Berdasarkan beleid tersebut, gaji ke-13 dijadwalkan mulai dibayarkan paling cepat pada Juni 2026. Informasi ini dilansir dari laman kompas.com
Perbedaan Skema ASN dan Non-ASN
Dalam kebijakan ini, terdapat perbedaan signifikan antara ASN dan non-ASN:
- ASN (PNS, PPPK, TNI, Polri) menerima gaji ke-13 secara penuh setara satu kali penghasilan
- Non-ASN menerima gaji ke-13 dengan batas maksimal sesuai ketentuan yang telah ditetapkan pemerintah
Komponen gaji ke-13 bagi ASN meliputi:
- Gaji pokok
- Tunjangan keluarga
- Tunjangan pangan
- Tunjangan jabatan atau umum
- Tunjangan kinerja
Ketentuan Khusus untuk PPPK
Bagi PPPK, perhitungan gaji ke-13 disesuaikan dengan masa kerja.
Jika masa kerja belum mencapai satu tahun, maka pembayaran dilakukan secara proporsional.
Sementara itu, PPPK yang masa kerjanya belum genap satu bulan sebelum 1 Juni 2026 tidak berhak menerima gaji ke-13.
Rincian Gaji ke-13 untuk Pimpinan dan Pejabat
Besaran gaji ke-13 untuk pimpinan dan pejabat di lembaga nonstruktural telah ditetapkan dalam lampiran peraturan, di antaranya:
- Ketua/Kepala: sekitar Rp31,4 juta
- Wakil Ketua: sekitar Rp29,6 juta
- Sekretaris/Anggota: sekitar Rp28,1 juta
Untuk pejabat struktural:
- Eselon I: sekitar Rp24,8 juta
- Eselon II: sekitar Rp19,5 juta
- Eselon III: sekitar Rp13,8 juta
- Eselon IV: sekitar Rp10,6 juta
Besaran Gaji ke-13 Berdasarkan Pendidikan Non-ASN
Bagi pegawai non-ASN, besaran gaji ke-13 juga disesuaikan dengan jenjang pendidikan dan masa kerja:
- SD–SMP: Rp4,2 juta – Rp5 juta
- SMA–D1: Rp4,9 juta – Rp5,8 juta
- D2–D3: Rp5,4 juta – Rp6,5 juta
- D4/S1: Rp6,5 juta – Rp7,8 juta
- S2–S3: Rp7,7 juta – Rp9 juta
Tujuan Kebijakan Gaji ke-13
Pemerintah berharap kebijakan ini dapat membantu menjaga daya beli masyarakat, khususnya di pertengahan tahun.
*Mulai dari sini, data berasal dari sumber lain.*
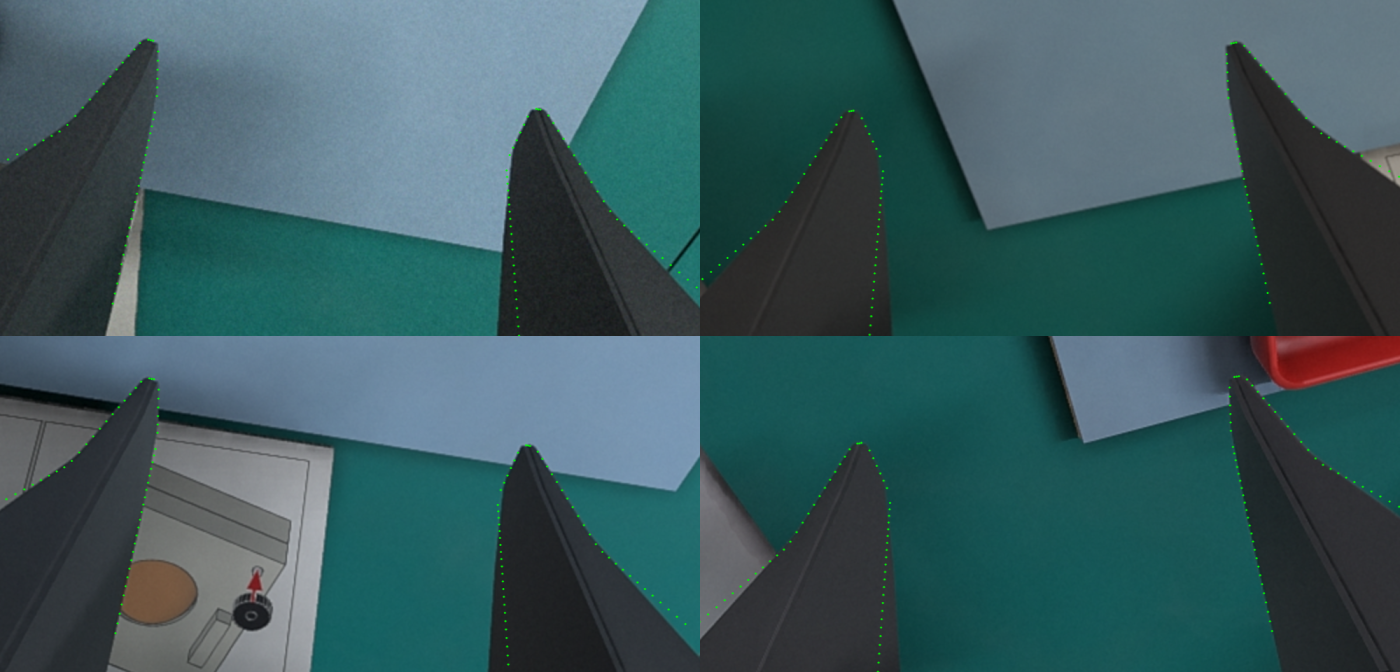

Selain itu, pemberian gaji ke-13 juga diharapkan mampu mendorong konsumsi domestik tanpa mengganggu stabilitas keuangan negara.
Kesimpulan
Gaji ke-13 tahun 2026 akan mulai dicairkan pada Juni dengan skema yang telah disesuaikan antara ASN dan non-ASN.
ASN menerima penuh sesuai komponen penghasilan, sementara non-ASN mengikuti batas maksimal yang ditetapkan.
Dengan aturan yang jelas dan terukur, kebijakan ini diharapkan mampu meningkatkan kesejahteraan sekaligus menjaga stabilitas ekonomi nasional.